Sega est bon dans la conception de jeux, selon Mme Mori, parce que ce groupe a démarré dans les salles de jeux, «une industrie très concurrentielle où les gens arrêtent de mettre des pièces dès qu'un jeu devient ennuyeux».
Comme nous l'indiquait récemment Jean-François William, directeur de l'école de jeux vidéo du Centre NAD à Montréal (voir notre article), Sega est bien positionnée comme éditeur avec des titres de qualité tels Jet Grind Radio et Sega GT. La société planifie lancer au moins 23 titres pour la Dreamcast cette année pour porter le total à 100.

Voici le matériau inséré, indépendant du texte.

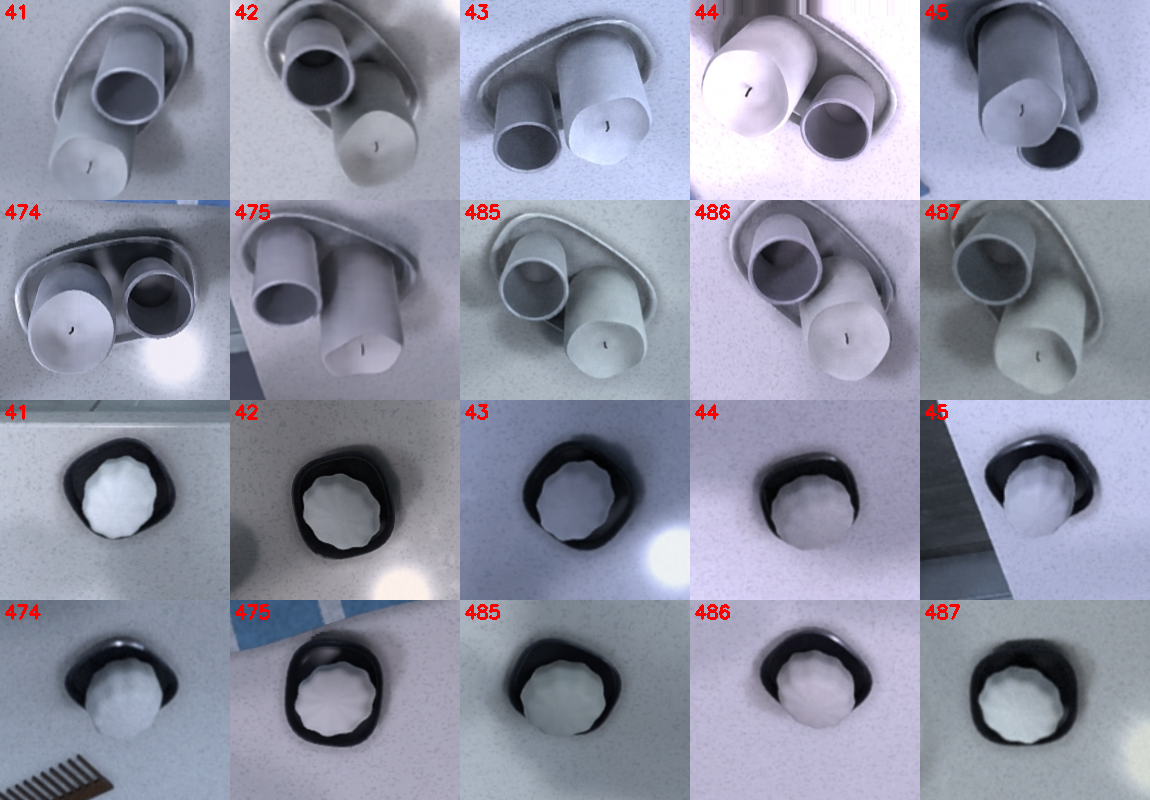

Selon les experts, la vente de logiciels est plus rentable que celle de consoles, qui réclame des investissements lourds en puces (graphiques et calcul) ainsi qu'une campagne marketing bien orchestrée.
Certains jeux vidéo exigent un financement de dizaines de millions d'euros ou de dollars, surtout les super productions comme Final Fantasy ou Chen Mue. «Mais c'est moins problématique que sortir les fonds pour une nouvelle machine, l'usine et toute la logistique», souligne Xavier Guilbert, directeur marketing d'Ubi Soft, numéro deux français des logiciels de jeux.
John Riccitello, P.D.G. d'Electronic Arts, le leader mondial du marché, ne partage pas cette opinion. «Ils partent de zéro», expliquait-t-il à Reuters. Selon lui, Sega aura de la difficulté à s'adapter aux échéanciers et à tous les caprices de programmation propres à toutes les consoles.